Его внимание привлек обширный складской участок транспортной фирмы «Леб и сыновья». Участок был запущенный, с плохоньким зданием конторы и полусгнившим деревянным амбаром. Вдобавок там же стояло штук десять больших и малых, уже отслуживших свое мебельных фургонов с надписью «Леб и сыновья» и изображением какого-то нелепого геральдического льва. Ясно, что такой запущенный участок по соседству с новой Вокзальной площадью — позорное пятно для города. Эти ветхие строения надо убрать! На их месте вырастет роскошная гостиница; мысль о ней уже несколько недель занимала Фабиана.
Клотильда постоянно упрекала его в непрактичности. Потому-то он и «остался ни с чем, тогда как другие стали миллионерами». Ну вот, теперь посмотрим, права ли она. Во всяком случае, у него нет ни малейшего желания сложа руки созерцать, как все вокруг лопатами загребают деньги. Сапожник Хабихт, занимавшийся мелкой починкой, стал владельцем процветающей обувной фабрики, которую он ежегодно расширяет. Шарфюрер Дерр, бывший зеленщик, заведует пунктом по сбору яиц и уже выстроил себе великолепную виллу на Принценвалле. Его друг Таубенхауз привлекает к работам по асфальтированию улиц фирмы, которые запрашивают втридорога; и уж, конечно, у него есть на то достаточно веские основания. Тот же самый Таубенхауз поспешил купить несколько дешевых строений на Капуцинергассе, прежде чем приказал снести эту улицу. Штурмфюрер Лампенбарт раньше торговал кроличьими и заячьими шкурками, а нынче у него элегантнейший меховой магазин. Десятки таких случаев вспоминались Фабиану. Почему же ему, который по своим способностям на голову выше их всех, не нажиться на этом перевороте? Нет, не такой уж он дурак!
Фабиан решительно открыл заржавевшие железные ворота и очутился на участке фирмы «Леб и сыновья». Из трубы маленького конторского помещения тонкой струей вился дым; рабочий, шаркая лопатой, сбрасывал кокс в подвальное помещение.
— Есть тут кто-нибудь из хозяев? — спросил Фабиан.

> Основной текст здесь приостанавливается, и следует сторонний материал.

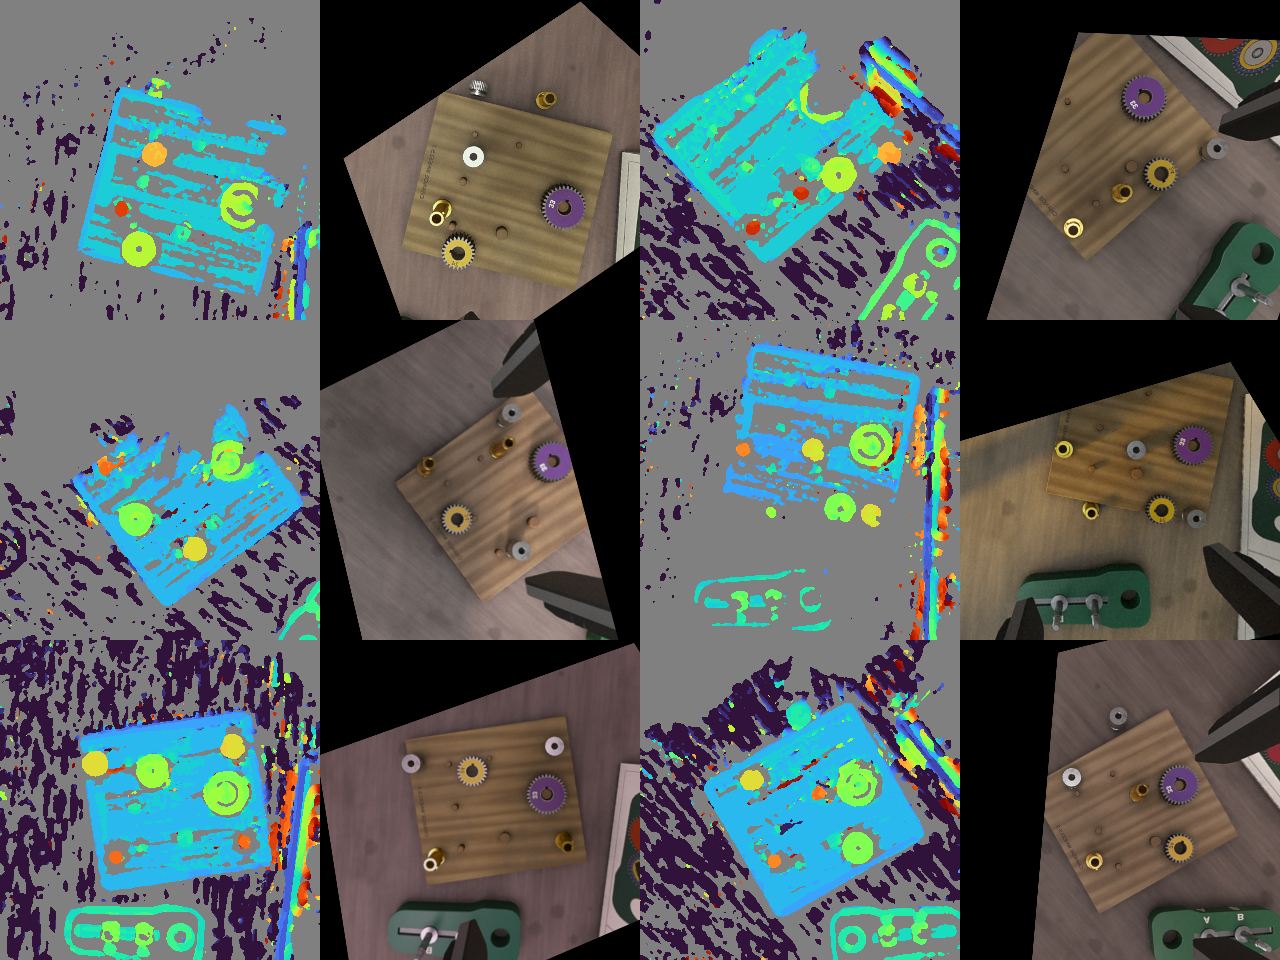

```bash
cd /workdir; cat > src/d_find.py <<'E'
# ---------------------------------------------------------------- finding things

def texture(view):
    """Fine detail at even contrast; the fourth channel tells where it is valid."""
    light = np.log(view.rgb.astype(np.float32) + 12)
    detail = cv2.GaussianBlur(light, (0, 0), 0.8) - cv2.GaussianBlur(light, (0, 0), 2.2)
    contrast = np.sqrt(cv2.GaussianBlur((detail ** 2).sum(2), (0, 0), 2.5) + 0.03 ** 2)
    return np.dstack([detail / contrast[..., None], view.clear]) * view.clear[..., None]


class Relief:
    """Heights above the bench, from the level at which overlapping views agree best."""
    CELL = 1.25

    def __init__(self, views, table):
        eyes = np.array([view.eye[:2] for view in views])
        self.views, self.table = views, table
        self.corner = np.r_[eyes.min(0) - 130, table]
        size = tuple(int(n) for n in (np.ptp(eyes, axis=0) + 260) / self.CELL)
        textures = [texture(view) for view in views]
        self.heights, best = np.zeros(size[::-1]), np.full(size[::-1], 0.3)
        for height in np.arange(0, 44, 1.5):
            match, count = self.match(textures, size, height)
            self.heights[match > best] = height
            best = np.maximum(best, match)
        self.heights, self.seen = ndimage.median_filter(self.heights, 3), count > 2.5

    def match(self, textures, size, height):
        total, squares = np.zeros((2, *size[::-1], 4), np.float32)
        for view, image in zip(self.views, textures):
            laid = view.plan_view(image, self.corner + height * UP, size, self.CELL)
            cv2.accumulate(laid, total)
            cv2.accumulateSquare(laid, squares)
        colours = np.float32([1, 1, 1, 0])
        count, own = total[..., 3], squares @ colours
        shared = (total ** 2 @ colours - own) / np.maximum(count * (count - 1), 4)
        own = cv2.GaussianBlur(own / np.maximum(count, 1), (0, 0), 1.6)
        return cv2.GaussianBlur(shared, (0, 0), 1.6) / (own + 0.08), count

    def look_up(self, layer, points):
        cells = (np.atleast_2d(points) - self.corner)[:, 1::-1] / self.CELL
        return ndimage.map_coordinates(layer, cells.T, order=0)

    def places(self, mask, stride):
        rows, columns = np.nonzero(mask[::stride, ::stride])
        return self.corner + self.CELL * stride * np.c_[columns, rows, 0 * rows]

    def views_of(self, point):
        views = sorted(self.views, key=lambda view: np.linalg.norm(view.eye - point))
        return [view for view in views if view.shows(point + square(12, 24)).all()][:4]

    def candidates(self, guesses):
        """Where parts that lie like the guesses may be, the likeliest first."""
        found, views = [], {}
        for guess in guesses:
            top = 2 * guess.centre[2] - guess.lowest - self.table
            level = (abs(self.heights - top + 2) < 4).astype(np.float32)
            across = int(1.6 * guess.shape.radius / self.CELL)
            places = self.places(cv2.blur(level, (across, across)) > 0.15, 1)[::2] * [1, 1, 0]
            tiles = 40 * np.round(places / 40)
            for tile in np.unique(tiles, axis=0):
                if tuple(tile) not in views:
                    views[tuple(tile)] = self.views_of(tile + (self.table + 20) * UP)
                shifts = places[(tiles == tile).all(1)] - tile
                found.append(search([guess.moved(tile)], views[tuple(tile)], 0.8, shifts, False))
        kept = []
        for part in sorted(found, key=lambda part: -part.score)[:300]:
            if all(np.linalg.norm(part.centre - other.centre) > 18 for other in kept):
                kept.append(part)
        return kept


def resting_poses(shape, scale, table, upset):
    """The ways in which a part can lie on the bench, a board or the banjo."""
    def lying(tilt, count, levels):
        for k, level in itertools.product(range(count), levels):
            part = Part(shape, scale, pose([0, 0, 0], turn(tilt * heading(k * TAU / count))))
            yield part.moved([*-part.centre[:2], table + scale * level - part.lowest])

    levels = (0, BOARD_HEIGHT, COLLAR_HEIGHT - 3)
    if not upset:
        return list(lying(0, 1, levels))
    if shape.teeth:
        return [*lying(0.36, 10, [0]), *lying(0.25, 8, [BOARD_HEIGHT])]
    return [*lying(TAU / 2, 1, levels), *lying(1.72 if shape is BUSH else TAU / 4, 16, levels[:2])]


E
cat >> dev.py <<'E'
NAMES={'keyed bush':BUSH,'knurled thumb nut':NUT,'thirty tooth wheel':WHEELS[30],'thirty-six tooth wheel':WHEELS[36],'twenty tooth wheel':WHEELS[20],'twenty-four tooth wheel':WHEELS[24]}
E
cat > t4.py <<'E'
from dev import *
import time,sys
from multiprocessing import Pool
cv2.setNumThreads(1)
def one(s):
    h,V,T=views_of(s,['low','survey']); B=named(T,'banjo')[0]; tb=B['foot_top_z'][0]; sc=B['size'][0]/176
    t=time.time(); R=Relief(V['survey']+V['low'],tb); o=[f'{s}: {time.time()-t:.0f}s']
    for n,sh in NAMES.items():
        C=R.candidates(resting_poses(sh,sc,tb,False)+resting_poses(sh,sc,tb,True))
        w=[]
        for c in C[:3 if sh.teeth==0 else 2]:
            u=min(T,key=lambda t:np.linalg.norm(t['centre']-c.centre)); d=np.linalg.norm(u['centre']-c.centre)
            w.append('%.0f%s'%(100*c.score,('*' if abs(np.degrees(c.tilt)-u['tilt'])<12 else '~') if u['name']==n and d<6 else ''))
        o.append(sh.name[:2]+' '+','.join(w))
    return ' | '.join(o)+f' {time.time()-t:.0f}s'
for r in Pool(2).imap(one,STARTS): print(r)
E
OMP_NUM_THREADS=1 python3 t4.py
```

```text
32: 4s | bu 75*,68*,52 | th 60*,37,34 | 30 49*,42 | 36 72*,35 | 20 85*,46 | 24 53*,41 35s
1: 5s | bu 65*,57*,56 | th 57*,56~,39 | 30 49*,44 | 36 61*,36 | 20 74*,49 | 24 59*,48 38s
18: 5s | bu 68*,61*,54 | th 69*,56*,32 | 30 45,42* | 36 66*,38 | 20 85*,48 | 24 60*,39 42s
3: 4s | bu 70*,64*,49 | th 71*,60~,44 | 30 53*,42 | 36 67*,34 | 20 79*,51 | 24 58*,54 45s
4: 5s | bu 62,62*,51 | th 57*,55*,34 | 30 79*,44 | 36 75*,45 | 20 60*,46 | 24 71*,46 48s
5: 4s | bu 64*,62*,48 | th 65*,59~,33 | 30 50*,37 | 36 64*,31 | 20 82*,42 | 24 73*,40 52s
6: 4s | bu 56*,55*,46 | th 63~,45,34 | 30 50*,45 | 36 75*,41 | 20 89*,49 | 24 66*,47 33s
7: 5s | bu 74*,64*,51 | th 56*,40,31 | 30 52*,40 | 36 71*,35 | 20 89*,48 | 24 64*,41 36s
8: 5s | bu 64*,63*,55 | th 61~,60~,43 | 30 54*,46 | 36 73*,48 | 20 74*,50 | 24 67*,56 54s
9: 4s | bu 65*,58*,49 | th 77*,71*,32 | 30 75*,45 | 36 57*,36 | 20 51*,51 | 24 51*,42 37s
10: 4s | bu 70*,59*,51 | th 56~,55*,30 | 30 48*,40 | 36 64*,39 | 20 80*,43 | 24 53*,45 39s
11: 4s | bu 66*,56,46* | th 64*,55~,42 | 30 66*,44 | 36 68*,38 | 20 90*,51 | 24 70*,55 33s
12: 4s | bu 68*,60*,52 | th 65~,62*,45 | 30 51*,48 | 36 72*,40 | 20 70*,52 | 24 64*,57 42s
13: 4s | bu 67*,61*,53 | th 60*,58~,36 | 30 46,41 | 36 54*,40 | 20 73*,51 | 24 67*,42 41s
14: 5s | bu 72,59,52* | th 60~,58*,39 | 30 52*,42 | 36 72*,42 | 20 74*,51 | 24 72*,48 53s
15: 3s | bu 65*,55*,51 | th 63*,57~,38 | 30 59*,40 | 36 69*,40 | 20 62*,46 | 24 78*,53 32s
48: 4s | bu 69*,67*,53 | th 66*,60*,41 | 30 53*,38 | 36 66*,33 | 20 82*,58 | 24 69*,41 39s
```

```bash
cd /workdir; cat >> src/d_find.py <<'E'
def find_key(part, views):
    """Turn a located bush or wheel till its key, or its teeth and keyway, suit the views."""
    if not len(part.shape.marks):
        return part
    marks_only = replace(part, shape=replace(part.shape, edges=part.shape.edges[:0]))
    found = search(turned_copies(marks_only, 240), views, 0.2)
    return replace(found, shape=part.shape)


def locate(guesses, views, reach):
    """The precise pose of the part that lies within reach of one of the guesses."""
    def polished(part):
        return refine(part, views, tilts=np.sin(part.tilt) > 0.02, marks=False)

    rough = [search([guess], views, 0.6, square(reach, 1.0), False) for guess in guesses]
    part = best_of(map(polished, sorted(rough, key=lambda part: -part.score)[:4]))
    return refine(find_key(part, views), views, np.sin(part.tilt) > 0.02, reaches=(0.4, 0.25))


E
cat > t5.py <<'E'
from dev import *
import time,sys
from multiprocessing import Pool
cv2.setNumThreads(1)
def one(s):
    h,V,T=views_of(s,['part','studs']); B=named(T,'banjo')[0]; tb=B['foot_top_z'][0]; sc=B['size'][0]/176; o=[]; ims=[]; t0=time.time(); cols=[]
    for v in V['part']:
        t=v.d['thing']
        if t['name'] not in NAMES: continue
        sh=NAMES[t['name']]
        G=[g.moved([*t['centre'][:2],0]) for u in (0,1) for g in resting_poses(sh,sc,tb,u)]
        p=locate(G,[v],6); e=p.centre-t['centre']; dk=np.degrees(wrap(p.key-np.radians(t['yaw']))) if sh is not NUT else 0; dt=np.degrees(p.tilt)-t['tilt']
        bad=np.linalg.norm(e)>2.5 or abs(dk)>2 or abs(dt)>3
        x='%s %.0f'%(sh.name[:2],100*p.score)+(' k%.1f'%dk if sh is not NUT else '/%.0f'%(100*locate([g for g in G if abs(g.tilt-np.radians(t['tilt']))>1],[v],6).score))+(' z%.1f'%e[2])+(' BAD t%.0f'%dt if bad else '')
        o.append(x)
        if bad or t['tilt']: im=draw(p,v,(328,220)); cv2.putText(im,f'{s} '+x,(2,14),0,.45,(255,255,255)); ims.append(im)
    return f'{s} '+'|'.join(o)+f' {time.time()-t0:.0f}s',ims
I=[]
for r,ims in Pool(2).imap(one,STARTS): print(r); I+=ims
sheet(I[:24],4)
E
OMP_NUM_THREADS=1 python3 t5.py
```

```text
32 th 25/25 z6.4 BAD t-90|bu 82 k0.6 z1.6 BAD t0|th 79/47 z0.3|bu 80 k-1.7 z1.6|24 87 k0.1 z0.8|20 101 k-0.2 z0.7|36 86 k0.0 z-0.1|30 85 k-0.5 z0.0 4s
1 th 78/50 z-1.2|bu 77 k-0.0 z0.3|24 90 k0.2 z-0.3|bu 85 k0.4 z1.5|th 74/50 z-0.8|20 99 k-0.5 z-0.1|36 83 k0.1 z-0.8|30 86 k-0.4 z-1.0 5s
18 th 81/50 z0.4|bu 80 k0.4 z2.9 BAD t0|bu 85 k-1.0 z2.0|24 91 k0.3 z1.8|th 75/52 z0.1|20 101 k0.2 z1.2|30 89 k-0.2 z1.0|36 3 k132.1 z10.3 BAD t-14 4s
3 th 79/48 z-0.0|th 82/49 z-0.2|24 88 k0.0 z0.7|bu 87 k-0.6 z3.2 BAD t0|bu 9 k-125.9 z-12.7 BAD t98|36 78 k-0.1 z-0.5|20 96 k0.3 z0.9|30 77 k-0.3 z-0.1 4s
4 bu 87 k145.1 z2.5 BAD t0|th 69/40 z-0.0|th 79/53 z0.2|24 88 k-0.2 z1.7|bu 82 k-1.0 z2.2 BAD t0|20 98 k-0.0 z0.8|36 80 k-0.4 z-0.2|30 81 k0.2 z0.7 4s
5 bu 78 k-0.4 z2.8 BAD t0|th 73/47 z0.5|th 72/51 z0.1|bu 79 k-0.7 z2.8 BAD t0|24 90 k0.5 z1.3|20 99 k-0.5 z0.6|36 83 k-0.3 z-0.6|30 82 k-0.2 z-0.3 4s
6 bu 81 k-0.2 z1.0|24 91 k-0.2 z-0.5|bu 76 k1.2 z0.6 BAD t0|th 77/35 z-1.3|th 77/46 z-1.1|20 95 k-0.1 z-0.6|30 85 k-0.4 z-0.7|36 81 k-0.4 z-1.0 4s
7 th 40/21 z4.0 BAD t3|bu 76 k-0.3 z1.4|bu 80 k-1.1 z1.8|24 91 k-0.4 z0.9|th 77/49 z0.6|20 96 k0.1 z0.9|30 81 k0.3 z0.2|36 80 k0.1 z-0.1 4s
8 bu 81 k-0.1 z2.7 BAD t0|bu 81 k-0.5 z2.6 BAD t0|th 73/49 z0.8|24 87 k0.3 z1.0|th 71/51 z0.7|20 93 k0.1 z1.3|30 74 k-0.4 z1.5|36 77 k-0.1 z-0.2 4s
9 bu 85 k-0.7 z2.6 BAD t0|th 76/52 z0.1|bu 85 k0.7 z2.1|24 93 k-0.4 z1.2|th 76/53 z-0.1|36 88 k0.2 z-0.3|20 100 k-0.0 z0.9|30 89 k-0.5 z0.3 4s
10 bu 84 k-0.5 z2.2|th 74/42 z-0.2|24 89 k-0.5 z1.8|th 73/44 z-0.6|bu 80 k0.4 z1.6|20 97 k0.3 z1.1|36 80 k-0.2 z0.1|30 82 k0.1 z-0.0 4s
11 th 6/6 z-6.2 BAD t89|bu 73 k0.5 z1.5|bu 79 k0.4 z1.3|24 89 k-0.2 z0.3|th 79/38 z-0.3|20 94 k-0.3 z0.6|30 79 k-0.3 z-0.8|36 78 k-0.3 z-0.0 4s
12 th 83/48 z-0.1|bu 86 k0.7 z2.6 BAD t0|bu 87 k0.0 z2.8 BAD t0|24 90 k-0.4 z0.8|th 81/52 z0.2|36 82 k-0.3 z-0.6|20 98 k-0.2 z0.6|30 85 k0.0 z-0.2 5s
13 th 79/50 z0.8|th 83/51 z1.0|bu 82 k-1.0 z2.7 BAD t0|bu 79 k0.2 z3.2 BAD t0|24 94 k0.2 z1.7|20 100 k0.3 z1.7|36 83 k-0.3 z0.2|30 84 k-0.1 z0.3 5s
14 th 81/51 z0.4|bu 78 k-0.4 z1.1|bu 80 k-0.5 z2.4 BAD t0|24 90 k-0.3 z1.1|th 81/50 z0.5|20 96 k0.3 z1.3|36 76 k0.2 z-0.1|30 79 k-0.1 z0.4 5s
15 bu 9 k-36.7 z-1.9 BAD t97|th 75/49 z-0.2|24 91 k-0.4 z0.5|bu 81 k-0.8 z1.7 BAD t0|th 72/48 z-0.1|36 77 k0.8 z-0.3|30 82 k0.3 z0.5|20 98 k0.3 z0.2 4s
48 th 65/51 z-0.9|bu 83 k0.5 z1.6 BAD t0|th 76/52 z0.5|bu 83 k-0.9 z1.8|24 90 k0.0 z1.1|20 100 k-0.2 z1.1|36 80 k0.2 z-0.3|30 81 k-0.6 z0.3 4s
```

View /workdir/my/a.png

— Да, молодой господин Леб в конторе, — отвечал рабочий, прекратив на мгновение свое занятие.
Фабиан постучал в дверь и вошел, не дожидаясь ответа.
В холодной, совершенно пустой конторе, за старым письменным столом, сидел юноша с огненно-рыжими волосами; по его лицу текли слезы. Он растерянно смотрел на измятое письмо, которое держал в руках, и даже не давал себе труда вытереть глаза.
— Извините за беспокойство, — сказал Фабиан.
— Я не слышал вашего стука, господин правительственный советник, — огорченно произнес рыжий юноша; наконец он спохватился, что нужно вытереть мокрое от слез лицо.
Машинально поднявшись, он пододвинул гостю единственный стул, стоявший у стены.
— Вы меня знаете?
— Кто же вас не знает, господин правительственный советник! — усталым голосом отвечал молодой Леб. — В последнее время я часто видел вас на Вокзальной площади… Вас сопровождали землемеры с приборами…
Фабиан кивнул.
— Да, — сказал он, опускаясь на стул. — Мы измеряли площадь. Господин Леб, говорят, все еще в Швейцарии? А вы, надо думать, его сын?
Юноша снова сел за письменный стол.
— Да, — произнес он удрученно и указал на измятое письмо. — Отец все еще в Швейцарии, в Цюрихе. Совсем один. Да, я его сын, Изидор Леб. — И слезы снова повисли на светло-рыжих ресницах молодого Леба.